What is also noteworthy is that Ingo managed to bring Haiku up to speed. As expected, it is still lagging behind the other guys: 1.45 times slower than FreeBSD, 1.28 times slower than Linux and 1.21 times slower than OpenSolaris. At least in this particular benchmark. I still find that quite exciting, considering how advanced and well optimized these other systems are. Large corporations are putting a lot of money into making these platforms fast. What also sticks out is that Haiku is seriously kicking ZETA's butt. Wow, 6.68 times faster? ZETA's app_server may still be a lot snappier than Haiku's, but boy the Haiku kernel is running circles around the ZETA one! Also, in previous discussions, I remember it being mentioned often that for compiling software, the BFS design is quite a bottleneck. But to me it seems that this cannot be the case. At least it cannot be the main reason that ZETA is performing so badly.

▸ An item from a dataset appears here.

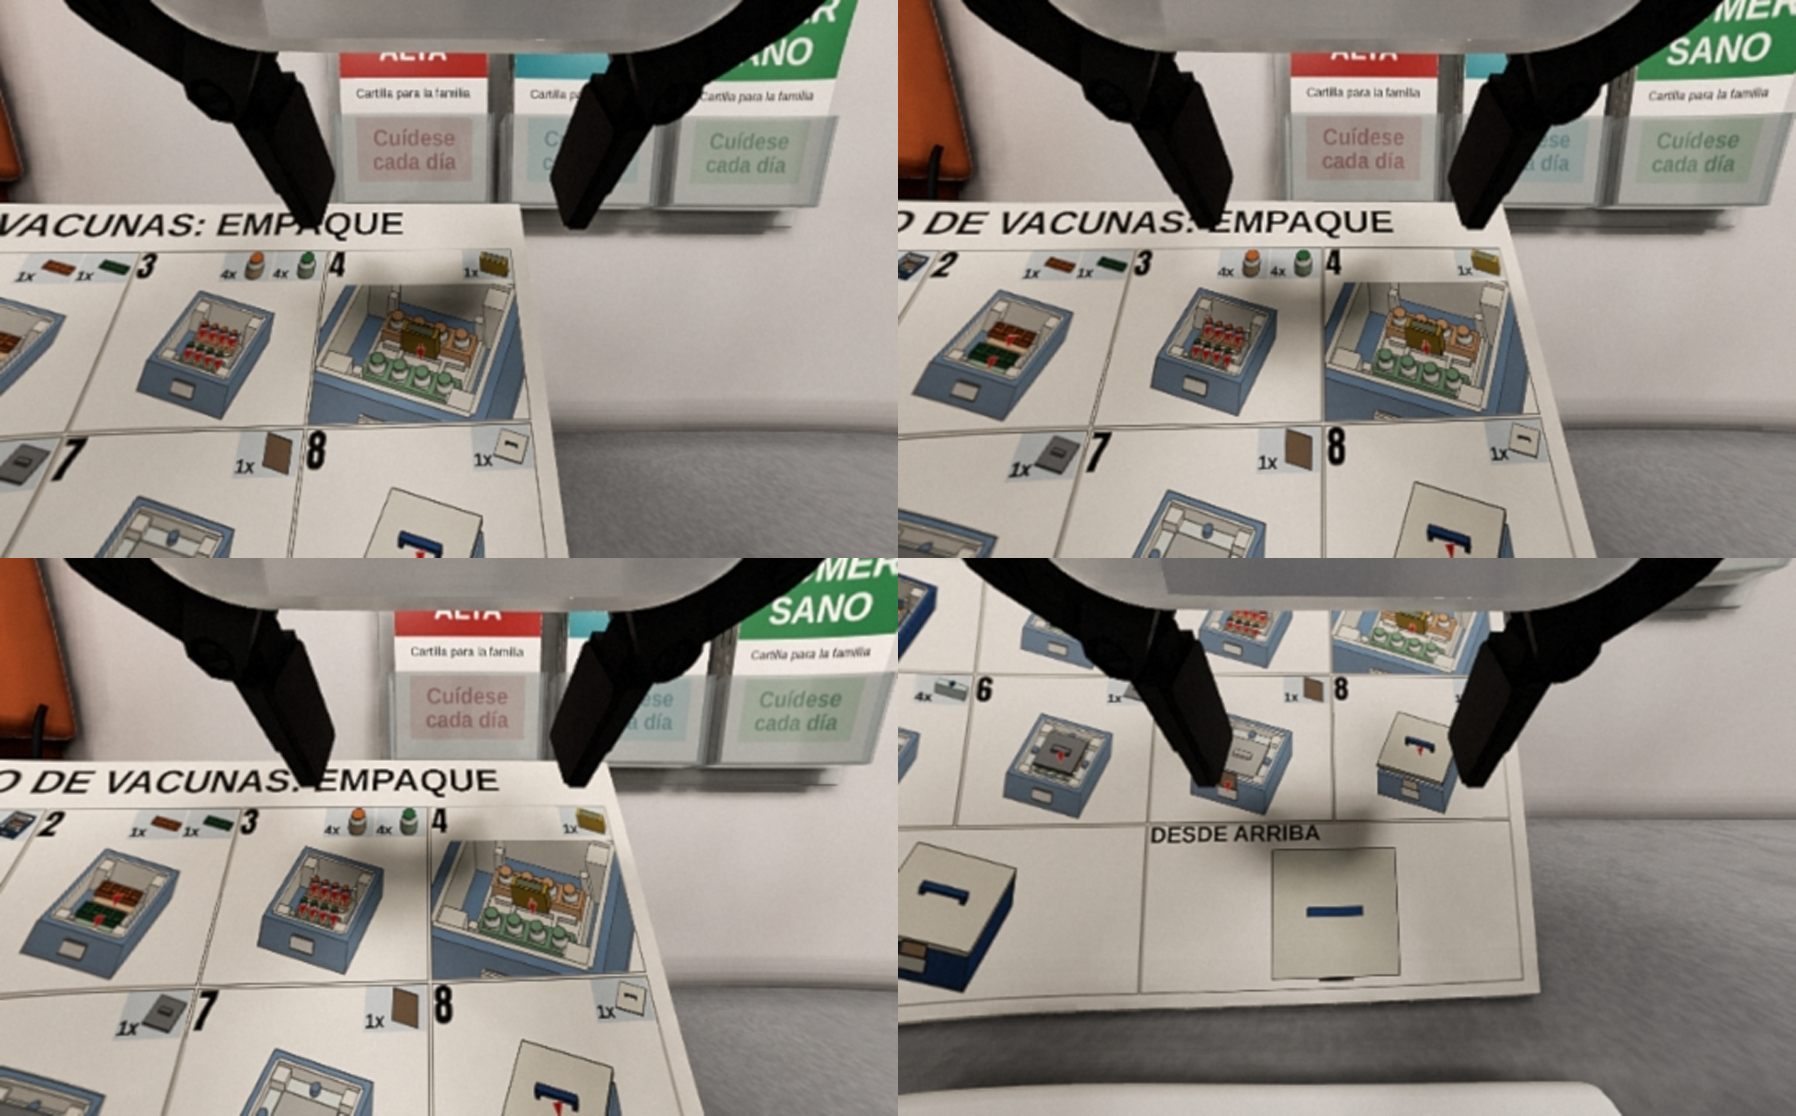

From what I learned in various IRC channels and reading other benchmarks, the file system is probably not a very important factor in this particular test. The optimizations that Ingo did in the Haiku kernel hint that reducing waiting times on important kernel locks (contention) as well as efficient algorithms in the kernel have the greatest impact. The work that Ingo and Axel have put into kernel tracing and graphical analysis tools is paying off. And of course it helps that Ingo knows what he is doing when he applies optimizations. From talking to him it seems there are still a lot of opportunities to optimize stuff in the kernel and further reduce lock contention. Ingo is using an 8 core machine for development now, and since Haiku's kernel does not scale as well as the other platforms, the numbers are different on an 8 core machine versus only 2 cores, putting Haiku further behind the other systems. I am excited about the work Ingo is doing and it will be interesting to watch how Haiku is steadily catching up in becoming a very viable host platform for compiling itself.